Quinta-feira, 28 Março

«Whiplash» (Whiplash – Nos Limites) por Tiago Figueiredo

 

Existe uma ideia corrente nalguns corredores de conservatórios de música que garante que a genialidade de um músico se deve a 5% de inspiração e 95% de transpiração. Apesar da chalaça ser atribuída a Thomas Edison, é frequente ouvi-la citada em nome do compositor alemão Beethoven para dar ao argumento a devida autoridade musical.

Agarrada a esta ideia, vem outra que é também uma receita antiga dos métodos pedagógicos da velha guarda. A resiliência separa o trigo do joio. Criar pressão psicológica, levar ao limite a resistência física e emocional dos jovens aprendizes, faz deixar pelo caminho aqueles em quem não vale a pena apostar, dando luz aos verdadeiros génios, como quem separa pepitas de ouro do saibro num rio.

É esta a ideia que está por trás de Whiplash – Nos limites. Andrew (Miles Teller), 19 anos, estudante de bateria, entra na melhor escola de Jazz de Nova York. Uma das cadeiras de big band é regida por Fletcher (J.K. Simmons), cujo método pedagógico consiste sobretudo em aterrorizar os alunos com gritos, ameaças, humilhações ou agressões. Para sustentar o modelo pedagógico, é repetidamente contada a história de Charlie Parker, ainda jovem, quase ficar decepado quando numa jam session o baterista Jo Jones lhe atirou um prato da bateria. Alegadamente, Charlie Parker lutou contra a humilhação fechando-se em casa a estudar arduamente e reapareceu um ano depois deixando todos rendidos ao seu talento. Fletcher conta a história para dar uma aura de inevitabilidade e justificação quando esbofeteia Andrew num ensaio para lhe ensinar ritmo, ou quando usa os detalhes da vida familiar que ouve do aluno num momento de descontração para o humilhar em frente aos colegas. Andrew aceita as provações como parte do processo, deixando-se mergulhar no pântano depressivo em que tantos alunos de música definham. Incompatibiliza-se com a família, rompe com a namorada, fecha-se em casa a estudar massacrando-se fisicamente como um atleta chinês a preparar-se para os jogos olímpicos.

Não se fala de música, não se respira som, não se desenvolve uma personalidade artística que transpareça na música de Andrew.
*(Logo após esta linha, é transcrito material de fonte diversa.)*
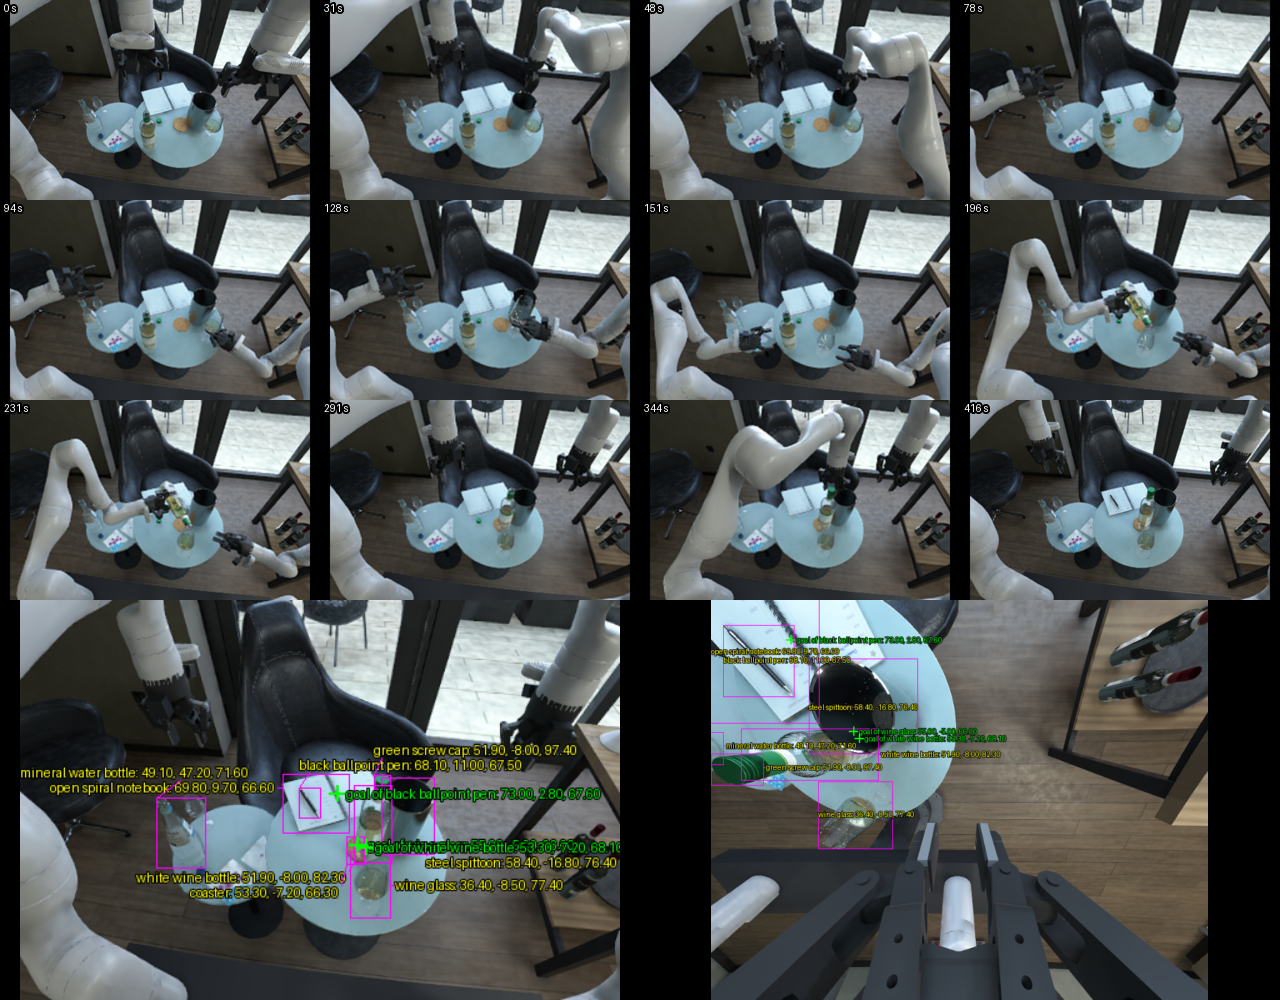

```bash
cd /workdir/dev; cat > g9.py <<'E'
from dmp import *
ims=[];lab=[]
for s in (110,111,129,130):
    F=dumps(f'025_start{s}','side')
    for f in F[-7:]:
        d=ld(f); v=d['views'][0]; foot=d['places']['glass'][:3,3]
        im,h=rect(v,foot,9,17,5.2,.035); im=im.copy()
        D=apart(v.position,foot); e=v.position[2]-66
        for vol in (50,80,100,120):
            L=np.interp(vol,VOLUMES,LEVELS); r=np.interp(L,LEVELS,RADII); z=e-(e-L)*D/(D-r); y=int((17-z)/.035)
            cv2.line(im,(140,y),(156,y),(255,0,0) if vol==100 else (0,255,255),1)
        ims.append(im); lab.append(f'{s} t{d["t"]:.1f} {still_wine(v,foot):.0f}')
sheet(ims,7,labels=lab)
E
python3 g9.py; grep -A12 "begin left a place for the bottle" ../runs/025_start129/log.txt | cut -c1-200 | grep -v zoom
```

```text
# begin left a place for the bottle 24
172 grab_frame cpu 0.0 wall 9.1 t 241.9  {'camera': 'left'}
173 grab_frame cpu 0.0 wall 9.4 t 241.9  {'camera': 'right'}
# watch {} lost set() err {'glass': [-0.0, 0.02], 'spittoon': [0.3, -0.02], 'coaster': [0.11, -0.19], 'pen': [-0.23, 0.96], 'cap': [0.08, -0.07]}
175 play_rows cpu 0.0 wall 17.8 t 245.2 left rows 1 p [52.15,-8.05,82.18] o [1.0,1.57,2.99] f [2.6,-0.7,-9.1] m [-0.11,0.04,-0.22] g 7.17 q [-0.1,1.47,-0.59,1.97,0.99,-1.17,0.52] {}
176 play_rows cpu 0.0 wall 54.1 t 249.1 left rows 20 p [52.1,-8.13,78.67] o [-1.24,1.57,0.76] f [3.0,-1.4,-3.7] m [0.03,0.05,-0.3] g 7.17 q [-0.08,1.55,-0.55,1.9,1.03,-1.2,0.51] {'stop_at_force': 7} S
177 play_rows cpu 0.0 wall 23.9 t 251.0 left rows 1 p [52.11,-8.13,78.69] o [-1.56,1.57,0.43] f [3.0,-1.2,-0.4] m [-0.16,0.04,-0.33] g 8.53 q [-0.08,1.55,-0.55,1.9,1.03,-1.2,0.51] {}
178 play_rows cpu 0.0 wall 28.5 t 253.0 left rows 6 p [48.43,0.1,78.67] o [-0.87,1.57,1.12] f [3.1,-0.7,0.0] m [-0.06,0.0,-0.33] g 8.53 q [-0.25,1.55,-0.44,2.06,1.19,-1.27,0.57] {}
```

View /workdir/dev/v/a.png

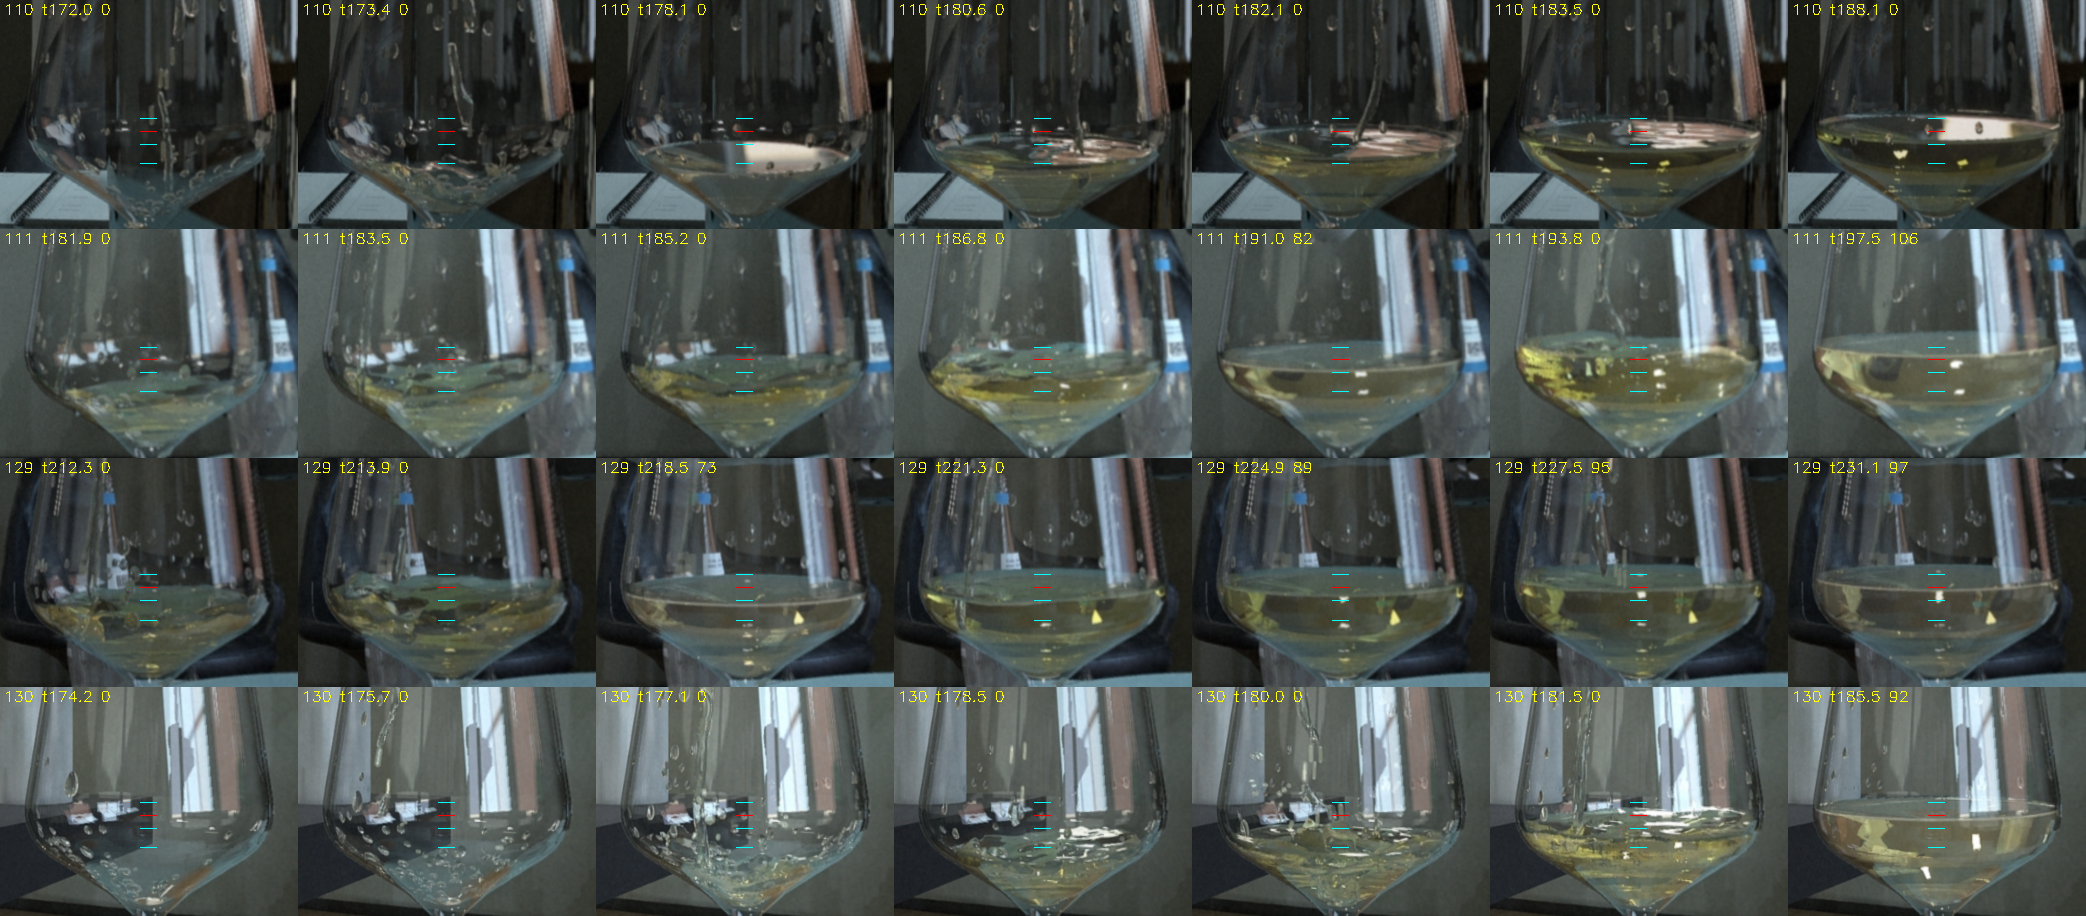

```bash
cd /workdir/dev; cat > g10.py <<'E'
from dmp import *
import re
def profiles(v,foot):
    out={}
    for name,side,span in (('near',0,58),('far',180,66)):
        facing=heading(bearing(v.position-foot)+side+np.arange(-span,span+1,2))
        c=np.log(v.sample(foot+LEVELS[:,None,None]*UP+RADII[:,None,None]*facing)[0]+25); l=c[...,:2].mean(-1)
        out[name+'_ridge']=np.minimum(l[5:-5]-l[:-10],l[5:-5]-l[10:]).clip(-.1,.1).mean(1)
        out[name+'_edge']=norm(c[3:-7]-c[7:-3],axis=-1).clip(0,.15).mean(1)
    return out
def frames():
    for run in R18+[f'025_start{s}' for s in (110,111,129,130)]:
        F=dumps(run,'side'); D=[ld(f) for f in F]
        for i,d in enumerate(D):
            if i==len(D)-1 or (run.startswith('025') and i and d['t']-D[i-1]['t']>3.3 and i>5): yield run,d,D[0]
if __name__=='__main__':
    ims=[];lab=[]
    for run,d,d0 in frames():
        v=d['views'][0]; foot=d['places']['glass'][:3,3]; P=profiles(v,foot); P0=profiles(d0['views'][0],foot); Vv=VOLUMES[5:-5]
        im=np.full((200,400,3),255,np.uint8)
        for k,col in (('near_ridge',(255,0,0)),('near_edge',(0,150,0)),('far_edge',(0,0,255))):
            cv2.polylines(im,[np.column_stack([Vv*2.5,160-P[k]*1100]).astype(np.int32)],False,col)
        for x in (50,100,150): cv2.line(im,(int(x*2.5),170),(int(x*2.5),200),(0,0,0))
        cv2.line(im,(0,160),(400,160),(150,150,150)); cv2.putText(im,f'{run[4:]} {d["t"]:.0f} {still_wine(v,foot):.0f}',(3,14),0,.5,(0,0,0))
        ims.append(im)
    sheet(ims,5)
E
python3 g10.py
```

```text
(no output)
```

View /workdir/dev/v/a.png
A apologia é a da dor, do esforço e do sacrifício. Não existe ensino nem qualquer processo de aprendizagem digno desse nome. Existe apenas pressão, bullying e sadismo. Fletcher é o Sgt. Hartman de Full Metal Jacket (Nascido Para Matar).

Mas nenhuma baqueta lhe trespassa o peito. Depois do clímax do filme, vemos um Fletcher sem arrependimento dizer “Nunca tive realmente um Charlie Parker. Mas tentei. Tentei mesmo. E isso é mais do que a maioria das pessoas faz”, para a seguir acrescentar que a pior coisa que se pode fazer a um artista é dizer-lhe que fez um bom trabalho.

É este o gigantesco e cruel erro de Whiplash, acreditar que o perfeccionismo artístico advém do medo e de um processo humilhatório e não de uma procura intrínseca ao indivíduo. Como filme, a obra até funciona durante grande parte do tempo. Tem bom ritmo, tem bons atores, tem uma construção relativamente bem cuidada, está bem filmado. Como manifesto pedagógico e pedagógico é lamentável. Haverá muito psicopata por essas escolas fora que verá em Whiplash um sedutor incentivo para o seu método. Para quem foi vítima deste “método”, ver Whiplash é uma experiência penosa.

O melhor: As representações de J.K. Simmons e Miler Teller
O pior: A filosofia que acaba por vingar no filme.